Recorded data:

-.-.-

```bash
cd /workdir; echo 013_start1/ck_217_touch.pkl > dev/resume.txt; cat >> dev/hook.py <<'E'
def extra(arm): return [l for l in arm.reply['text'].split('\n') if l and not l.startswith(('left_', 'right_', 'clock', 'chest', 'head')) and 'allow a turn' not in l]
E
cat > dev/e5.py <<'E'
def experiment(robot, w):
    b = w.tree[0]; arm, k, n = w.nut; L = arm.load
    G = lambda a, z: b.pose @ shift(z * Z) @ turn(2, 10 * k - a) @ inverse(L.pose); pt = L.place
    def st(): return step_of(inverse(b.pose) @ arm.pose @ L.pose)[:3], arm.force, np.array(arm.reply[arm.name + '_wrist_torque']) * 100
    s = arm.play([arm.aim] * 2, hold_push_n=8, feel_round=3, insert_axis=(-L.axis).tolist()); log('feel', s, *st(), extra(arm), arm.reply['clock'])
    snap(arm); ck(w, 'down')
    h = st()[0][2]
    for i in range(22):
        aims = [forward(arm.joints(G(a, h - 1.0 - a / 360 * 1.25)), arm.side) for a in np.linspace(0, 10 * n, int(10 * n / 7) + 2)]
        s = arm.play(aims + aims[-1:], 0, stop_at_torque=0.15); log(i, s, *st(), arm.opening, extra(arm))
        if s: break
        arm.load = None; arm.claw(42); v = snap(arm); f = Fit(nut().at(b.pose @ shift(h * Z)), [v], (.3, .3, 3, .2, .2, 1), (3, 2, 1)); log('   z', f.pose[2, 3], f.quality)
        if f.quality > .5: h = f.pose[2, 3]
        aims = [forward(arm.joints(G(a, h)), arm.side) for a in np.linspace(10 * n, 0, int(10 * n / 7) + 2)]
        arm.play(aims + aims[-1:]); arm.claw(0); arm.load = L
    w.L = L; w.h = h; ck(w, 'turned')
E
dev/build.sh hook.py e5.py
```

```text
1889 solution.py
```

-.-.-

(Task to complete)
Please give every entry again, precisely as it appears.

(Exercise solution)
```bash
cd /workdir; echo 013_start1/ck_217_touch.pkl > dev/resume.txt; cat >> dev/hook.py <<'E'
def extra(arm): return [l for l in arm.reply['text'].split('\n') if l and not l.startswith(('left_', 'right_', 'clock', 'chest', 'head')) and 'allow a turn' not in l]
E
cat > dev/e5.py <<'E'
def experiment(robot, w):
    b = w.tree[0]; arm, k, n = w.nut; L = arm.load
    G = lambda a, z: b.pose @ shift(z * Z) @ turn(2, 10 * k - a) @ inverse(L.pose); pt = L.place
    def st(): return step_of(inverse(b.pose) @ arm.pose @ L.pose)[:3], arm.force, np.array(arm.reply[arm.name + '_wrist_torque']) * 100
    s = arm.play([arm.aim] * 2, hold_push_n=8, feel_round=3, insert_axis=(-L.axis).tolist()); log('feel', s, *st(), extra(arm), arm.reply['clock'])
    snap(arm); ck(w, 'down')
    h = st()[0][2]
    for i in range(22):
        aims = [forward(arm.joints(G(a, h - 1.0 - a / 360 * 1.25)), arm.side) for a in np.linspace(0, 10 * n, int(10 * n / 7) + 2)]
        s = arm.play(aims + aims[-1:], 0, stop_at_torque=0.15); log(i, s, *st(), arm.opening, extra(arm))
        if s: break
        arm.load = None; arm.claw(42); v = snap(arm); f = Fit(nut().at(b.pose @ shift(h * Z)), [v], (.3, .3, 3, .2, .2, 1), (3, 2, 1)); log('   z', f.pose[2, 3], f.quality)
        if f.quality > .5: h = f.pose[2, 3]
        aims = [forward(arm.joints(G(a, h)), arm.side) for a in np.linspace(10 * n, 0, int(10 * n / 7) + 2)]
        arm.play(aims + aims[-1:]); arm.claw(0); arm.load = L
    w.L = L; w.h = h; ck(w, 'turned')
E
dev/build.sh hook.py e5.py
```

```text
1889 solution.py
```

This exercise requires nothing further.